TFM's argument that the Bank "is estopped from claiming that the terms of the mortgagee clause are ambiguous" because the Bank "never obtained a copy of the insurance policy" is without merit. TFM does not refer this court to any authority suggesting that an insured cannot collect under a valid insurance policy because the insured never obtained a copy of that policy.
Although Tennessee insurance law states that "[w]here . . . ambiguous language limits the coverage of an insurance policy, that language must be construed against the insurance company and in favor of the insured," id., the Bank did not seek summary judgment on the issue of the meaning of the contract. It is therefore necessary only to reverse the district court's order granting summary judgment to TFM on the meaning of the contract because there exist, at a minimum, genuine issues of material fact as to the meaning of the contract, and remand the case for further proceedings.

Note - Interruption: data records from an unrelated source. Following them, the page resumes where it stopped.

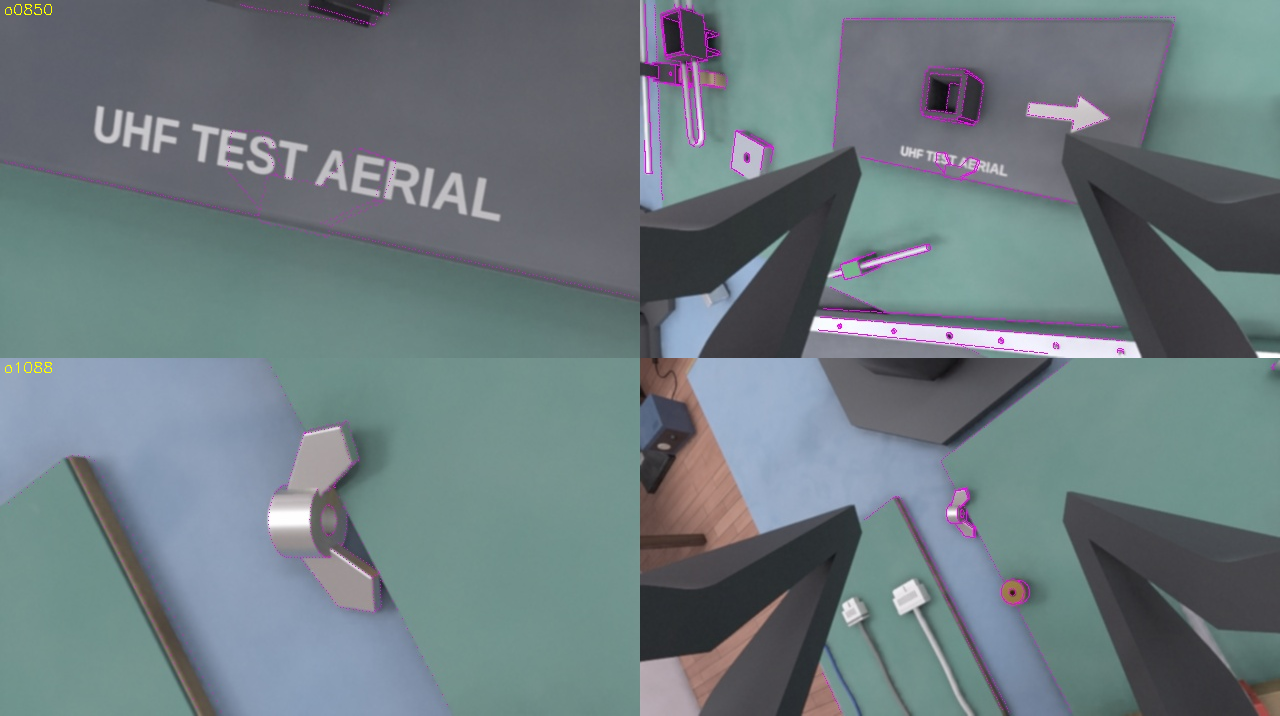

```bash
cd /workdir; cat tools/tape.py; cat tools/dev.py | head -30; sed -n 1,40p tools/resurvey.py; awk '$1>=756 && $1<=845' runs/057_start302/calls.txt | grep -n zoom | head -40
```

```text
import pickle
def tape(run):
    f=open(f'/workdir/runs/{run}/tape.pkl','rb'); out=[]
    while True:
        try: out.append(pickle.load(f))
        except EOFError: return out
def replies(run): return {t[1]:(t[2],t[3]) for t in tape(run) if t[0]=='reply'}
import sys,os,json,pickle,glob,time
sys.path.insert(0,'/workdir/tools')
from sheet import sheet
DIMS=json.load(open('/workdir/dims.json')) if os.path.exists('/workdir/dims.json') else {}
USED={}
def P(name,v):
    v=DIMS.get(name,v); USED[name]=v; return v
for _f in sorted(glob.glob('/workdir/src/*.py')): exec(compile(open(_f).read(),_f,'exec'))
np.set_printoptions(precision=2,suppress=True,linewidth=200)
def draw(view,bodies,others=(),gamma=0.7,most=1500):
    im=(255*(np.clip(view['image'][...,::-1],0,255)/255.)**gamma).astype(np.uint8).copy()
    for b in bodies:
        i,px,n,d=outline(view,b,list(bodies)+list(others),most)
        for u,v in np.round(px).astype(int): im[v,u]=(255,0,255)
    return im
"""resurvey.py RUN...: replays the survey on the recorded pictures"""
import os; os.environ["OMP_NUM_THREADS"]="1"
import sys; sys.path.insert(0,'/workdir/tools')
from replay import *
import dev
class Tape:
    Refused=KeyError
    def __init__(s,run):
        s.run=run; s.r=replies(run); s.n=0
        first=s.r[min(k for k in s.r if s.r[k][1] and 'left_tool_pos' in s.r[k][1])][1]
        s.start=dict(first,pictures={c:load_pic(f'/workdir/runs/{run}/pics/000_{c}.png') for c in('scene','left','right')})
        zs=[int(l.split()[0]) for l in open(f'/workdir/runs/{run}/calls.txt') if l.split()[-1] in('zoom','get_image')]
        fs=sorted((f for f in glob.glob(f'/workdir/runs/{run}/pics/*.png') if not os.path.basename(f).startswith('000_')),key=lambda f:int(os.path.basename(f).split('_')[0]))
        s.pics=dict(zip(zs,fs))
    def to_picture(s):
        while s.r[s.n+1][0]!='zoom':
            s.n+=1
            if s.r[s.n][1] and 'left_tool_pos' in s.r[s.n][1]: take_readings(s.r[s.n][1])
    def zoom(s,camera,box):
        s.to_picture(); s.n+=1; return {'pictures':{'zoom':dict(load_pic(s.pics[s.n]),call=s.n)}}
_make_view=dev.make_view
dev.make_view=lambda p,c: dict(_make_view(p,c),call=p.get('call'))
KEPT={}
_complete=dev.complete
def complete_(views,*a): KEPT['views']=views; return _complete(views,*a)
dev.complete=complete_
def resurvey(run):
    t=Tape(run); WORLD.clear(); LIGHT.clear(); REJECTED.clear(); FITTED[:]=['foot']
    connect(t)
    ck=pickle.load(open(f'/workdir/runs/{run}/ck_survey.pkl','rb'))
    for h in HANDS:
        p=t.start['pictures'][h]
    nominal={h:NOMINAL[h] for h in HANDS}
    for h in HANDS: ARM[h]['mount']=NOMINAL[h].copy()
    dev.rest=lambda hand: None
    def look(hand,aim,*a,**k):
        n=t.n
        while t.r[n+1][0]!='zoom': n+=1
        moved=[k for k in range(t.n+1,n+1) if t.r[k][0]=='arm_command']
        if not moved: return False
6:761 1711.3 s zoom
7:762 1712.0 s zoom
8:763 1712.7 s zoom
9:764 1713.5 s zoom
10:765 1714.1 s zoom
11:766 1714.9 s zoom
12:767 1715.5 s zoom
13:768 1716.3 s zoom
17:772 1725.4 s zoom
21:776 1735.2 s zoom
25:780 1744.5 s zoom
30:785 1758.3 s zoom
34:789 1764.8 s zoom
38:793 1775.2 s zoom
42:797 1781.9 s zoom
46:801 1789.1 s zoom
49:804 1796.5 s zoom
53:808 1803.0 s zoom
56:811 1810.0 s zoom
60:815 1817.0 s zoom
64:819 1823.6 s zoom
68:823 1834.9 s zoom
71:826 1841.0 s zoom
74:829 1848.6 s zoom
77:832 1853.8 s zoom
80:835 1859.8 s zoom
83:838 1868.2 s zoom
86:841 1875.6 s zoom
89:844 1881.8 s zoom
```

If on remand the court determines that the Bank has met the notice requirement of the contract, it will not be necessary for the court to address the further question of whether Tennessee Code section 56-7-804 prohibits TFM from invalidating the Bank's claim. The district court held that the Bank contracted away any protection that section 56-7-804 might have provided, but the court did so based on the questionable premise that the Bank had contracted away the protection of a statutory provision that mandated that very contract provision. Contractual provisions mandated by statute cannot ordinarily be contracted around by the parties. See Hermitage Health Life Ins. Co. v. Cagle, 57 Tenn. App. 507, 420 S.W.2d 591, 594 (1967) ("It is a well established rule of law in this state that any statute applicable to an insurance policy becomes part of the policy and such statutory provisions override and supersede anything in the policy repugnant to the provisions of the statute.") (citing Johnson Transfer Freight Lines v. Am. Nat'l Fire Ins. Co., 168 Tenn. 514, 79 S.W.2d 587, 589 (1935)); see also 2 Lee R. Russ Thomas F. Segalla, Couch on Insurance § 19:2 (3d ed. updated 2006). Neither TFM nor the district court cites authority for the power of the parties to contract out of the protections of section 56-7-804, and there is nothing in the language of this particular statute suggesting that parties may do so. In reversing, however, we do not rely in the alternative on section 56-7-804 to hold that the contractual language at issue is statutorily precluded from requiring notice in this case. There is a preliminary legal question that would have to be resolved in order to reach that conclusion, and the district court did not address it. Tennessee Code section 56-7-804 protects against invalidation based on "any foreclosure," and some interpretation is required to extend the protection to invalidation based on lack of notice of a foreclosure. We therefore decline to resolve the issue today.
The judgment of the district court is reversed and remanded for proceedings consistent with this opinion.